Von Kerstin Gehrke Der Staatsanwalt kam ins Schwitzen. Für die Verlesung der Anklage brauchte er knapp eineinhalb Stunden.

Von Kerstin Gehrke

Der Staatsanwalt kam ins Schwitzen. Für die Verlesung der Anklage brauchte er knapp eineinhalb Stunden. Es sind fast 1000 Straftaten, um die es seit gestern im Prozess um Drogenhandel, Doping und Korruption innerhalb der Berliner Schutzpolizei geht. Zumindest für einen der Angeklagten gehörten kriminelle Machenschaften offenbar zum Alltag wie das Tragen der Uniform: Der 34-jährige Polizeimeister Karsten M., der in der Szene nur „Bullen-Kalle" genannt wurde, muss sich allein für 558 Taten verantworten.

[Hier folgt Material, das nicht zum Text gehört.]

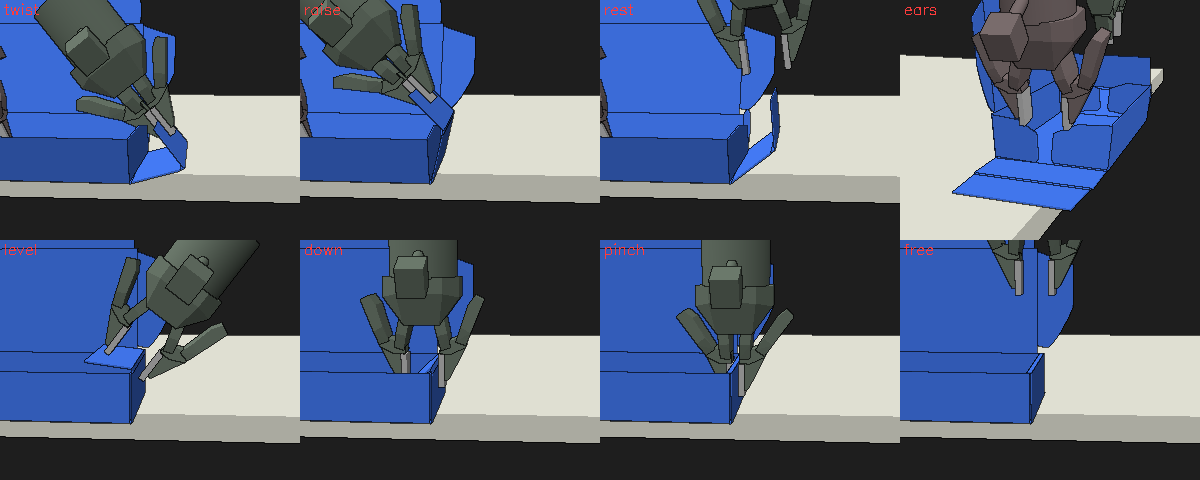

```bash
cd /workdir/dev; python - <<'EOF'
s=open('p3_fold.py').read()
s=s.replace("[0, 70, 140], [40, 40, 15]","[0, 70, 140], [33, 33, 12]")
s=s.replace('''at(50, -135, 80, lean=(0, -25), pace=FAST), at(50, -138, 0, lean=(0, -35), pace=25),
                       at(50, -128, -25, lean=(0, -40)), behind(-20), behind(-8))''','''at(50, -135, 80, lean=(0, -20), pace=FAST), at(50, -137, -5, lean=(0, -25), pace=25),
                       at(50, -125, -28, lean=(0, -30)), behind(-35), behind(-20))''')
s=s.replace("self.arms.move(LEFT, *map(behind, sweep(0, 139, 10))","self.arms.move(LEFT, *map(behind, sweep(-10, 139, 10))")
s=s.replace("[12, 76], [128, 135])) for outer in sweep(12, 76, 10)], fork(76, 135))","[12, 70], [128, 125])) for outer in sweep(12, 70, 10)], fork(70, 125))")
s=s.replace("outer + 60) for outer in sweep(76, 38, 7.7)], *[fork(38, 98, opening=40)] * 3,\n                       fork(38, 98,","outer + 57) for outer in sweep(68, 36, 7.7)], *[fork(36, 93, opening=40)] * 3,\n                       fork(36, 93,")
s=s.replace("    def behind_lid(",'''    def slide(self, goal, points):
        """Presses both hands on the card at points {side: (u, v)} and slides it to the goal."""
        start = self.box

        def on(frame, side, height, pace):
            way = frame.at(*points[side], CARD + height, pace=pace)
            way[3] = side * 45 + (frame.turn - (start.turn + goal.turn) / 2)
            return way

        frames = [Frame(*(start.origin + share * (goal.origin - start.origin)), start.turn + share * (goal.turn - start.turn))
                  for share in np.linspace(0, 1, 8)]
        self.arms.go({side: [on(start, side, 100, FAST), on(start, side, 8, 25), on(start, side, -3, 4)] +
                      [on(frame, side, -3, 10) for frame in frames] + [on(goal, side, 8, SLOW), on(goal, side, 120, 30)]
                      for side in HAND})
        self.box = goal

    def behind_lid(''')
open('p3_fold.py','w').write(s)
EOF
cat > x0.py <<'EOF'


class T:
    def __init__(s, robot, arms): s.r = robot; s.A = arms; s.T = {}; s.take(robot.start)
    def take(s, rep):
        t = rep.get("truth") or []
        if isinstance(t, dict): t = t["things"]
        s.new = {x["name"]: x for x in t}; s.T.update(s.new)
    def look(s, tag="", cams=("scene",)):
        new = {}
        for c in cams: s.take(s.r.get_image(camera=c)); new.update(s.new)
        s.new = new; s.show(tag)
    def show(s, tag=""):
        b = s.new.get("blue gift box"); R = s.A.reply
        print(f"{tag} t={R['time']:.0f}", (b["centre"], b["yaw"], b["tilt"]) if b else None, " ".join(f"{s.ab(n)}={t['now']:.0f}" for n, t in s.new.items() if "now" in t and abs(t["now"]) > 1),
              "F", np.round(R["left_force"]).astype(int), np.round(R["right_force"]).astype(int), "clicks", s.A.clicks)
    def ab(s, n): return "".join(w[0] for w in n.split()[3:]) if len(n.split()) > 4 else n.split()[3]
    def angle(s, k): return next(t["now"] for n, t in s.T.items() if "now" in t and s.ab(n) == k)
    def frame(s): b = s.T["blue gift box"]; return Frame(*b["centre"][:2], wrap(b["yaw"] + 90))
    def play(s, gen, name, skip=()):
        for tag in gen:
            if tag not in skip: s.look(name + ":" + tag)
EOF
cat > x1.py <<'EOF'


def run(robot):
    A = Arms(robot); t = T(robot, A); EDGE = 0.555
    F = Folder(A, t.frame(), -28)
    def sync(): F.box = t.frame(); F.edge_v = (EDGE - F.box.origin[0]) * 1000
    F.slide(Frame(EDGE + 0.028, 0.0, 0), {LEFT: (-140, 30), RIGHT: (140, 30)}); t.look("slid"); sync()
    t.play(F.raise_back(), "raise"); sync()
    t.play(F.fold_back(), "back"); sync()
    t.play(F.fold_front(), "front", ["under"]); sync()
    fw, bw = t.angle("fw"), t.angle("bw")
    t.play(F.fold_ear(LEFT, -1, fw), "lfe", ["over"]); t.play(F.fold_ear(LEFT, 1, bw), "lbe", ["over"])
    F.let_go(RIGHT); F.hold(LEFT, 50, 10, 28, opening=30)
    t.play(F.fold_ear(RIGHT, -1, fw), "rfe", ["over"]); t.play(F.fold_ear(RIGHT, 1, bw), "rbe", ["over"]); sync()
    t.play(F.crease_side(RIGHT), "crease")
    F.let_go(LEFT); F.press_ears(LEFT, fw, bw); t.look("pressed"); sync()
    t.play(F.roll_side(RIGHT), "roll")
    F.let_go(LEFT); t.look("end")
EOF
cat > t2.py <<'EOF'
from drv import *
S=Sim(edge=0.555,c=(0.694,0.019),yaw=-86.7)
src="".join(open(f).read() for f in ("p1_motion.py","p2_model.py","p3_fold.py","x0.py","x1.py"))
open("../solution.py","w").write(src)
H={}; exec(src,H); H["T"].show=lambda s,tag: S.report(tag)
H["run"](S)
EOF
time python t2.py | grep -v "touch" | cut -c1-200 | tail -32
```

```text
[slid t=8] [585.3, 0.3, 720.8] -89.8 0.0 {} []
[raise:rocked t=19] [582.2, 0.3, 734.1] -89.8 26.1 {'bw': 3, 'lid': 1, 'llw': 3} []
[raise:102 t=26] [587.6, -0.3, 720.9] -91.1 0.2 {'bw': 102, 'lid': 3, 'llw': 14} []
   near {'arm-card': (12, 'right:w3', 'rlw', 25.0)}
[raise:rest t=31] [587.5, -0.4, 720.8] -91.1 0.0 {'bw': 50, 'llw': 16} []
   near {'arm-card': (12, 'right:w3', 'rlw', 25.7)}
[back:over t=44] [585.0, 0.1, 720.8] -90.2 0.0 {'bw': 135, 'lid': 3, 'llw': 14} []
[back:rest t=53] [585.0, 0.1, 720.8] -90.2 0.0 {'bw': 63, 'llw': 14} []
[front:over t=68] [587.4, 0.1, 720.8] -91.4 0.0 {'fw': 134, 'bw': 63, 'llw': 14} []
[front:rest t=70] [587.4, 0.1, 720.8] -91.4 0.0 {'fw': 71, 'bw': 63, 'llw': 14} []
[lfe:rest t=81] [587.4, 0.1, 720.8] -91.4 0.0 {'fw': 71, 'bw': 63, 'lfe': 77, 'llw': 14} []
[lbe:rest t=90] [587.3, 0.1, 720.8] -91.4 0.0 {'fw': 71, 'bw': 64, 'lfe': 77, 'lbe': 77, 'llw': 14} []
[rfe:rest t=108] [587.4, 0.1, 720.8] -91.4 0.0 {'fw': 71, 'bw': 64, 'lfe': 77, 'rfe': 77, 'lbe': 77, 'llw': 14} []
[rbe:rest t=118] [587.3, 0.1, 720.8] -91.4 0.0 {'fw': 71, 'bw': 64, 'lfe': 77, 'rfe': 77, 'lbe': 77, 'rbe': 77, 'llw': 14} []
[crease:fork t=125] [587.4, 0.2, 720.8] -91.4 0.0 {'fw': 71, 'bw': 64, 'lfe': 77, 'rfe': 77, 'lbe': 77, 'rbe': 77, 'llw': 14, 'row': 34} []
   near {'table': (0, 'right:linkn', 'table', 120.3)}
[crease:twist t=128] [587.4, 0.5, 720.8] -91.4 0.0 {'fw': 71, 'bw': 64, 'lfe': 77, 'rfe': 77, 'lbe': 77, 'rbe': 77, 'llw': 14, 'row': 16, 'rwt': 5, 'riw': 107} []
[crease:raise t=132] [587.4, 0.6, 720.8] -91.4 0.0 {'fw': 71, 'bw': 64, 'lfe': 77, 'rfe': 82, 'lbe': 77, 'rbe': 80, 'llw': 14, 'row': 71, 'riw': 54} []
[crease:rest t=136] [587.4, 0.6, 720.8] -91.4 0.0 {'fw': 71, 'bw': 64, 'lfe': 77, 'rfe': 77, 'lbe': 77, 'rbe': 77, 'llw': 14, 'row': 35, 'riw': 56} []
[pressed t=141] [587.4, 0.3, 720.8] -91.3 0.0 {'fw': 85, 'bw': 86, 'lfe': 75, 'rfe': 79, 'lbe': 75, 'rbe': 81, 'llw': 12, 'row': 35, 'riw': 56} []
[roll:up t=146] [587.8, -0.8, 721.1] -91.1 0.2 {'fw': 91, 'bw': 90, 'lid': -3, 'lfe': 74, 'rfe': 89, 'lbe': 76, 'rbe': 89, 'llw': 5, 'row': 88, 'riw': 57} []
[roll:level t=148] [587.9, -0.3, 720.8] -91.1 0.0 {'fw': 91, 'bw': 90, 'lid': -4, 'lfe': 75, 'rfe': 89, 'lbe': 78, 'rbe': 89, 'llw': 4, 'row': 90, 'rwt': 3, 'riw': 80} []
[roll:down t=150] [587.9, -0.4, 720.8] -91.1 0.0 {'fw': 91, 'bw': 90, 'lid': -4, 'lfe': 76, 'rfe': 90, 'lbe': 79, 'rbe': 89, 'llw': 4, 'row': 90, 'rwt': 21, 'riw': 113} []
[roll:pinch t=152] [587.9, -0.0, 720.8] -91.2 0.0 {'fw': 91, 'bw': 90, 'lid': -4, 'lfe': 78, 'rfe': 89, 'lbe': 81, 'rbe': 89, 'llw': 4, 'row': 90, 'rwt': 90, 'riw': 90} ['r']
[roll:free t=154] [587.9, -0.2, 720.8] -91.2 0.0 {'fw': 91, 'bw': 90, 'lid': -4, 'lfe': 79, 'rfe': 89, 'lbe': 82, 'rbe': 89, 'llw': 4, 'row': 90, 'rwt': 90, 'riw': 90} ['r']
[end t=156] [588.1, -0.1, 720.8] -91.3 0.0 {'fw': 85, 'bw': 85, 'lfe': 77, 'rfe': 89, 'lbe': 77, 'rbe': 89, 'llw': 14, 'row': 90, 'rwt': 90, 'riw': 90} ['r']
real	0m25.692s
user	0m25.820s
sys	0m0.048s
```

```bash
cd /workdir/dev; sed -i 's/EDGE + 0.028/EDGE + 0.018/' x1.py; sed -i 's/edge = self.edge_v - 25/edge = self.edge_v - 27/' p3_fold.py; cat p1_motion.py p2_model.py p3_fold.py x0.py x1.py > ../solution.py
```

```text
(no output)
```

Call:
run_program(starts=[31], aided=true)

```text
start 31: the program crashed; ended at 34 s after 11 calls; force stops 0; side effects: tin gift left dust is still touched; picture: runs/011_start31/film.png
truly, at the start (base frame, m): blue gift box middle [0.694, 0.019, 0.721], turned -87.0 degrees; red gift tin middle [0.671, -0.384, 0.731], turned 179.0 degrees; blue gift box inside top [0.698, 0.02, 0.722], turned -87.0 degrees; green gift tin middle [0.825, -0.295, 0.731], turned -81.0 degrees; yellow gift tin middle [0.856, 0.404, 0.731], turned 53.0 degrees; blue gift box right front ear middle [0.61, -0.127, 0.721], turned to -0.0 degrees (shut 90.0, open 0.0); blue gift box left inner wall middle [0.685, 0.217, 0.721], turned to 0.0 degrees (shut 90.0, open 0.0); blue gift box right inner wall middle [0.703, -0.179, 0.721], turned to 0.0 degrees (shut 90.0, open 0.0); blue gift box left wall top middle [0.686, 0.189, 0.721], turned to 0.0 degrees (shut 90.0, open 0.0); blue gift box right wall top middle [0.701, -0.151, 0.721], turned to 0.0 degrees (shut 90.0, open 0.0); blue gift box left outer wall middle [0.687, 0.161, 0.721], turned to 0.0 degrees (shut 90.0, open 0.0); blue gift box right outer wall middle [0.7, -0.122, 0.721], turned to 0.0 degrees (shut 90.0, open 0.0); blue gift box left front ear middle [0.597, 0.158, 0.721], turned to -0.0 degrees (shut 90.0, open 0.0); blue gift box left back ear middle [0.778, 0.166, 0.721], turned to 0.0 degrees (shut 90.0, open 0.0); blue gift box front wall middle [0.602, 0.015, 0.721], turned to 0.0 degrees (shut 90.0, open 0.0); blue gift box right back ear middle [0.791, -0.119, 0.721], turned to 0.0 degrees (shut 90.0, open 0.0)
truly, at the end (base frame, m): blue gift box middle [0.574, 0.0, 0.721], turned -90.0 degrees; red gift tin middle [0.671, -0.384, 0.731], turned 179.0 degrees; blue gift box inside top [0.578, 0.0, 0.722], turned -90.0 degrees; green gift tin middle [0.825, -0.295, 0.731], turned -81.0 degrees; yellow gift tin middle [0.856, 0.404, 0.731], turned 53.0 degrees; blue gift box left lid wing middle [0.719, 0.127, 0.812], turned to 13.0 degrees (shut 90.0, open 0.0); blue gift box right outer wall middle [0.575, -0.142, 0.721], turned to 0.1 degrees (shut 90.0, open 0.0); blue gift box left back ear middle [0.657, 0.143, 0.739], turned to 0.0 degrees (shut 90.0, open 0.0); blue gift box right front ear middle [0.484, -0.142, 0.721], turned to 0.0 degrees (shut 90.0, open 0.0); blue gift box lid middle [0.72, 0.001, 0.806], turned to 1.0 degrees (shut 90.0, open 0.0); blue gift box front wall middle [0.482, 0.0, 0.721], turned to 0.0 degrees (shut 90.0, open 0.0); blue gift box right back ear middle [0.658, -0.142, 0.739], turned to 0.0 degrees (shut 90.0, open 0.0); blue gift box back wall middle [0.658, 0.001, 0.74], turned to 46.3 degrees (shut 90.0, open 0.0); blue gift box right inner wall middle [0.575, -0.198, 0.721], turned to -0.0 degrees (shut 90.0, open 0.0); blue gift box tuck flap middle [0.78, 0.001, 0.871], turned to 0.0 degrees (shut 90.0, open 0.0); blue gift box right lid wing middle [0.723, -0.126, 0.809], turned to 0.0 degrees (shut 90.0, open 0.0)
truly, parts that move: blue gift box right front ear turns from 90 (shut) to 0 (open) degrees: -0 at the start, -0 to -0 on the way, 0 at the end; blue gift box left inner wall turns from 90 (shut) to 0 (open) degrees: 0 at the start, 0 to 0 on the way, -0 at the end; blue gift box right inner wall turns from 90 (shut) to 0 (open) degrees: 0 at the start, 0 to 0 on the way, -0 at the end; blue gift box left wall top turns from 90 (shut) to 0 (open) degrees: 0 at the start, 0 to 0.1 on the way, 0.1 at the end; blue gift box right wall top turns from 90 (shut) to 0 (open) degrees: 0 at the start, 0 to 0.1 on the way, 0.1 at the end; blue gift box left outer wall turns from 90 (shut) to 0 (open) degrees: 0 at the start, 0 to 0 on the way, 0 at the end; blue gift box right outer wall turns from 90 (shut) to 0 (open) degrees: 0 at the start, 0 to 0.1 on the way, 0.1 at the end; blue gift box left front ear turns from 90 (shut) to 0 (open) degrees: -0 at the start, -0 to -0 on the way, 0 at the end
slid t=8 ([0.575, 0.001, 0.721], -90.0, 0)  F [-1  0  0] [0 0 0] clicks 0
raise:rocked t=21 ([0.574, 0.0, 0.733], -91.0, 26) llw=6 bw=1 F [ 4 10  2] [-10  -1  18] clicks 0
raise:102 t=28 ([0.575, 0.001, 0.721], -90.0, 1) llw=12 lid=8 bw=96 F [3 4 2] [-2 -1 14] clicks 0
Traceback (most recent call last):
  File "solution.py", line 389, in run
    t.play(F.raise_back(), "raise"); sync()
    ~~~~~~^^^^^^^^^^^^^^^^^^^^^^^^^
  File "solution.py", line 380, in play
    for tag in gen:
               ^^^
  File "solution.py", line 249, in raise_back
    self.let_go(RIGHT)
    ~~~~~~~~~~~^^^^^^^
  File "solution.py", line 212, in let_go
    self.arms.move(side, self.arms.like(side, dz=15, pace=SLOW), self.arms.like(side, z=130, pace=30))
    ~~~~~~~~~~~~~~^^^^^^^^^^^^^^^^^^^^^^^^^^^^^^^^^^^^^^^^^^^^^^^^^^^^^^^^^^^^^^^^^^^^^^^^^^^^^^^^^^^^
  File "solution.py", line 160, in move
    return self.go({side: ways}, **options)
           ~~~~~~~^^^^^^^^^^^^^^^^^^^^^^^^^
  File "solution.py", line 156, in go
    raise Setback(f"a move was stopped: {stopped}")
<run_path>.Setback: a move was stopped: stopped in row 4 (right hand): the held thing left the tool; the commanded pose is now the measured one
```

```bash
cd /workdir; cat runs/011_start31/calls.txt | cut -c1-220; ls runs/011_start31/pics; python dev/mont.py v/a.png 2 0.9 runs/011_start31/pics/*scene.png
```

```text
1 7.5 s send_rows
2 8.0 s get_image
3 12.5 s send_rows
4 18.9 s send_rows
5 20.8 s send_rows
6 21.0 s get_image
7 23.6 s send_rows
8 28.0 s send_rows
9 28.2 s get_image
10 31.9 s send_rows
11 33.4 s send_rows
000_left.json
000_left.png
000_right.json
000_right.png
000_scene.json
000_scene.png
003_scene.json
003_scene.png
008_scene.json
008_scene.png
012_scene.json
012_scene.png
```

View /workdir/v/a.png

Neben „Bullen-Kalle“ sitzen zwei weitere Polizisten auf der Anklagebank. Der 35-jährige Polizeiobermeister Uwe R. muss sich wie Karsten M. wegen Handels mit Drogen und verschreibungspflichtigen Arzneien, Bestechlichkeit, Verrat von Polizeigeheimnissen und Unterschlagung verantworten. Sie sollen gegen Drogen und Geld sogar Daten aus dem Polizeicomputer herausgegeben und 500 Schuss Munition vermarktet haben.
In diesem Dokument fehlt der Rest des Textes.